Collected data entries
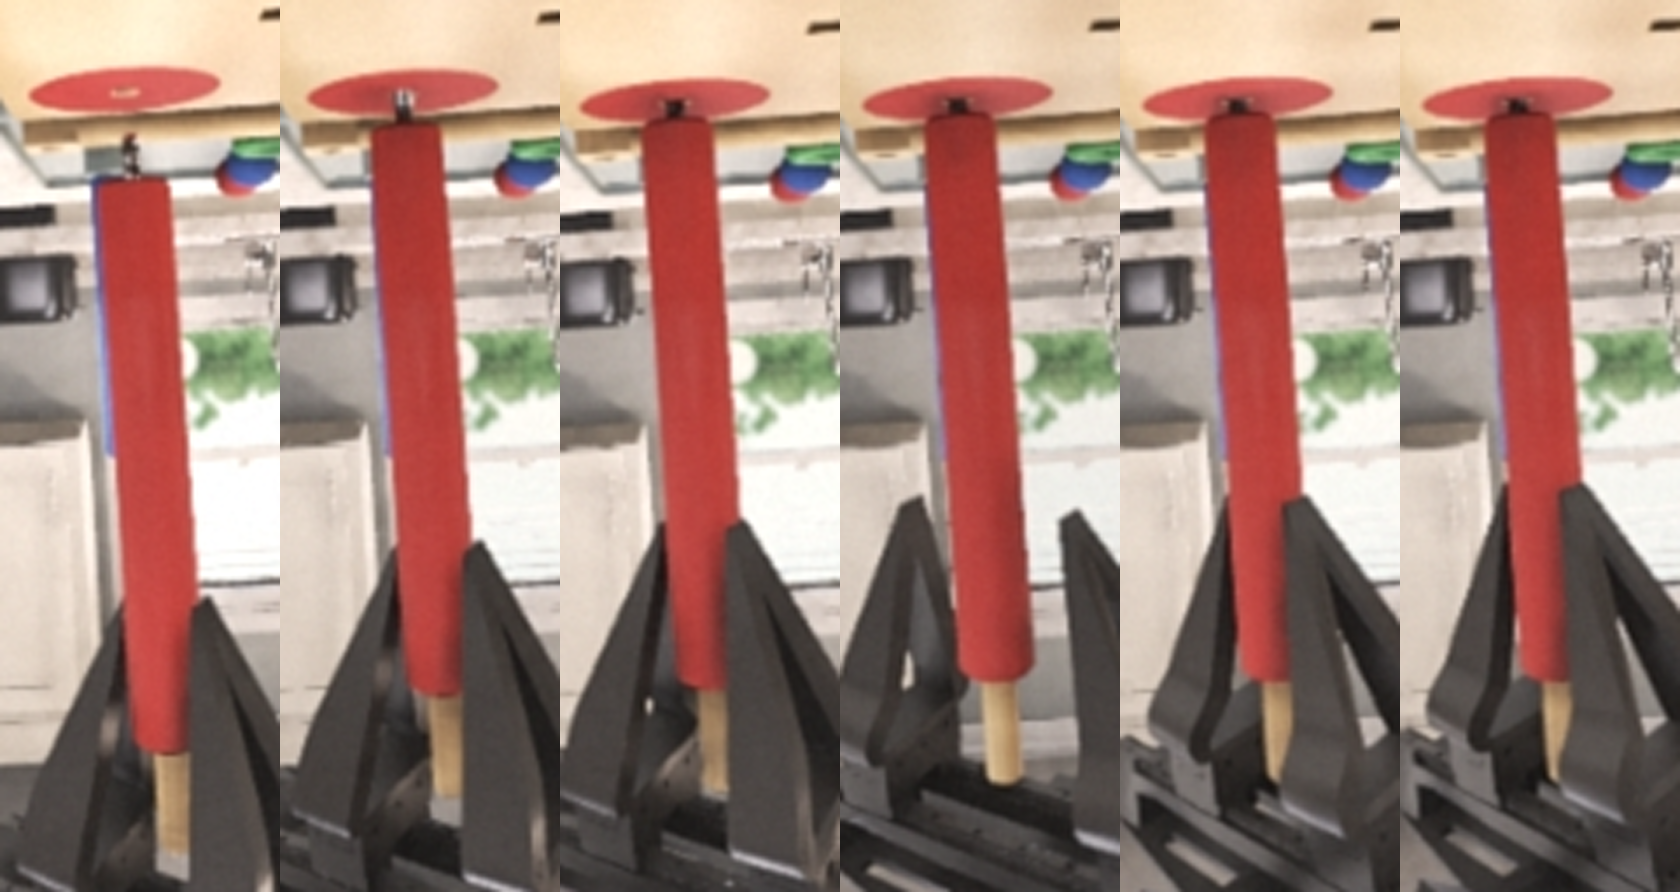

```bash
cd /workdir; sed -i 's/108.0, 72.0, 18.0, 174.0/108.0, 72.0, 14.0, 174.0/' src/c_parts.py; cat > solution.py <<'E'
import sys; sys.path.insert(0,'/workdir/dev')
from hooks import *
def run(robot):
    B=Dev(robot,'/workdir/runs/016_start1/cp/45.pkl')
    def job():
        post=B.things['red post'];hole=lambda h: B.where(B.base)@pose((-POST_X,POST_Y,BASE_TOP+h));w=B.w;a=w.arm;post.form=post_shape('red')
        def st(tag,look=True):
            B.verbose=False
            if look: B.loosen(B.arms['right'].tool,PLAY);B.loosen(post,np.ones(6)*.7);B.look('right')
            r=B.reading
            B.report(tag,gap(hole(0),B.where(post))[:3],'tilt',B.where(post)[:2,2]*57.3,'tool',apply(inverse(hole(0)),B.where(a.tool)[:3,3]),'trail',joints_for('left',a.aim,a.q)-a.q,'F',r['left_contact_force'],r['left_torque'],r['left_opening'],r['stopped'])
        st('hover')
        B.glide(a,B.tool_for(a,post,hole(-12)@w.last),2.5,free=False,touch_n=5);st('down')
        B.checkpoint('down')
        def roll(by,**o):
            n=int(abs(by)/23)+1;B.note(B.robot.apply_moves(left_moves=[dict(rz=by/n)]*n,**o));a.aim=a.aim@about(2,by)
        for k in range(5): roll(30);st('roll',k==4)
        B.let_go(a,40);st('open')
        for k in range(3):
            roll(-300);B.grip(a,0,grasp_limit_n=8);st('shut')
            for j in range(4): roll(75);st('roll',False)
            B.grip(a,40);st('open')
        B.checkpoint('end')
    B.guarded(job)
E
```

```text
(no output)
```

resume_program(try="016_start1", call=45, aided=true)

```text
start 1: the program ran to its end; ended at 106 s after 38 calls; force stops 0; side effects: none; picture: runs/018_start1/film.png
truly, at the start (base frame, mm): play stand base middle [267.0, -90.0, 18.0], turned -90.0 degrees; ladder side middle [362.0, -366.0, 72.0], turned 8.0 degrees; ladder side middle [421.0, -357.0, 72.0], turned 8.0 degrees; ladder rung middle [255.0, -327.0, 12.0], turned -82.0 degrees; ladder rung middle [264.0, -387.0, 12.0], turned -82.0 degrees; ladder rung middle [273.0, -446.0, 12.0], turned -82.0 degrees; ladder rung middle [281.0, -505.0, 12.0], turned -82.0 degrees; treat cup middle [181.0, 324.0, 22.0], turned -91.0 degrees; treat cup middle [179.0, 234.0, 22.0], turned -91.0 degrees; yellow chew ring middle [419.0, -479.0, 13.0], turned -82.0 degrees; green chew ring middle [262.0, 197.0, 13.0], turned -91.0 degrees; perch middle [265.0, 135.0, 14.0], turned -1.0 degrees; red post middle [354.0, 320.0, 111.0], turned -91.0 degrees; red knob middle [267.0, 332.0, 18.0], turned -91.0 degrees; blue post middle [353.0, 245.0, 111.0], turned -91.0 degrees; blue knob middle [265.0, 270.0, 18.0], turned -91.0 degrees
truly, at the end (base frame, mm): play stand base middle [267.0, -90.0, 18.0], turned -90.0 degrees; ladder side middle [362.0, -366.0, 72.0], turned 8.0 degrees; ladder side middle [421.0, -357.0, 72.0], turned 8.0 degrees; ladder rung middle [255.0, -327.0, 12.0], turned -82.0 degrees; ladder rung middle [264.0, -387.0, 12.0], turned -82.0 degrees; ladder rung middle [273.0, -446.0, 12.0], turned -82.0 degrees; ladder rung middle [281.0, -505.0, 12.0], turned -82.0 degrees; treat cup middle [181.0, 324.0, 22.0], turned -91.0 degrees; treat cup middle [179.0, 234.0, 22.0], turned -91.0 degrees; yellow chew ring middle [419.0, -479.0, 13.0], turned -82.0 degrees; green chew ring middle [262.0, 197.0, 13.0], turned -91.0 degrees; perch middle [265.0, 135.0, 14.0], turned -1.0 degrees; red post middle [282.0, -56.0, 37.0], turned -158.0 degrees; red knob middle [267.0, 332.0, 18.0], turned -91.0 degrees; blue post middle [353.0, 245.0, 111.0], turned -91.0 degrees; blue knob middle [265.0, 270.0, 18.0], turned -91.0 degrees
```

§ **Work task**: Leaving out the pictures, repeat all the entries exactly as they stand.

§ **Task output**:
```bash
cd /workdir; sed -i 's/108.0, 72.0, 18.0, 174.0/108.0, 72.0, 14.0, 174.0/' src/c_parts.py; cat > solution.py <<'E'
import sys; sys.path.insert(0,'/workdir/dev')
from hooks import *
def run(robot):
    B=Dev(robot,'/workdir/runs/016_start1/cp/45.pkl')
    def job():
        post=B.things['red post'];hole=lambda h: B.where(B.base)@pose((-POST_X,POST_Y,BASE_TOP+h));w=B.w;a=w.arm;post.form=post_shape('red')
        def st(tag,look=True):
            B.verbose=False
            if look: B.loosen(B.arms['right'].tool,PLAY);B.loosen(post,np.ones(6)*.7);B.look('right')
            r=B.reading
            B.report(tag,gap(hole(0),B.where(post))[:3],'tilt',B.where(post)[:2,2]*57.3,'tool',apply(inverse(hole(0)),B.where(a.tool)[:3,3]),'trail',joints_for('left',a.aim,a.q)-a.q,'F',r['left_contact_force'],r['left_torque'],r['left_opening'],r['stopped'])
        st('hover')
        B.glide(a,B.tool_for(a,post,hole(-12)@w.last),2.5,free=False,touch_n=5);st('down')
        B.checkpoint('down')
        def roll(by,**o):
            n=int(abs(by)/23)+1;B.note(B.robot.apply_moves(left_moves=[dict(rz=by/n)]*n,**o));a.aim=a.aim@about(2,by)
        for k in range(5): roll(30);st('roll',k==4)
        B.let_go(a,40);st('open')
        for k in range(3):
            roll(-300);B.grip(a,0,grasp_limit_n=8);st('shut')
            for j in range(4): roll(75);st('roll',False)
            B.grip(a,40);st('open')
        B.checkpoint('end')
    B.guarded(job)
E
```

```text
(no output)
```

resume_program(try="016_start1", call=45, aided=true)

```text
start 1: the program ran to its end; ended at 106 s after 38 calls; force stops 0; side effects: none; picture: runs/018_start1/film.png
truly, at the start (base frame, mm): play stand base middle [267.0, -90.0, 18.0], turned -90.0 degrees; ladder side middle [362.0, -366.0, 72.0], turned 8.0 degrees; ladder side middle [421.0, -357.0, 72.0], turned 8.0 degrees; ladder rung middle [255.0, -327.0, 12.0], turned -82.0 degrees; ladder rung middle [264.0, -387.0, 12.0], turned -82.0 degrees; ladder rung middle [273.0, -446.0, 12.0], turned -82.0 degrees; ladder rung middle [281.0, -505.0, 12.0], turned -82.0 degrees; treat cup middle [181.0, 324.0, 22.0], turned -91.0 degrees; treat cup middle [179.0, 234.0, 22.0], turned -91.0 degrees; yellow chew ring middle [419.0, -479.0, 13.0], turned -82.0 degrees; green chew ring middle [262.0, 197.0, 13.0], turned -91.0 degrees; perch middle [265.0, 135.0, 14.0], turned -1.0 degrees; red post middle [354.0, 320.0, 111.0], turned -91.0 degrees; red knob middle [267.0, 332.0, 18.0], turned -91.0 degrees; blue post middle [353.0, 245.0, 111.0], turned -91.0 degrees; blue knob middle [265.0, 270.0, 18.0], turned -91.0 degrees
truly, at the end (base frame, mm): play stand base middle [267.0, -90.0, 18.0], turned -90.0 degrees; ladder side middle [362.0, -366.0, 72.0], turned 8.0 degrees; ladder side middle [421.0, -357.0, 72.0], turned 8.0 degrees; ladder rung middle [255.0, -327.0, 12.0], turned -82.0 degrees; ladder rung middle [264.0, -387.0, 12.0], turned -82.0 degrees; ladder rung middle [273.0, -446.0, 12.0], turned -82.0 degrees; ladder rung middle [281.0, -505.0, 12.0], turned -82.0 degrees; treat cup middle [181.0, 324.0, 22.0], turned -91.0 degrees; treat cup middle [179.0, 234.0, 22.0], turned -91.0 degrees; yellow chew ring middle [419.0, -479.0, 13.0], turned -82.0 degrees; green chew ring middle [262.0, 197.0, 13.0], turned -91.0 degrees; perch middle [265.0, 135.0, 14.0], turned -1.0 degrees; red post middle [282.0, -56.0, 37.0], turned -158.0 degrees; red knob middle [267.0, 332.0, 18.0], turned -91.0 degrees; blue post middle [353.0, 245.0, 111.0], turned -91.0 degrees; blue knob middle [265.0, 270.0, 18.0], turned -91.0 degrees
```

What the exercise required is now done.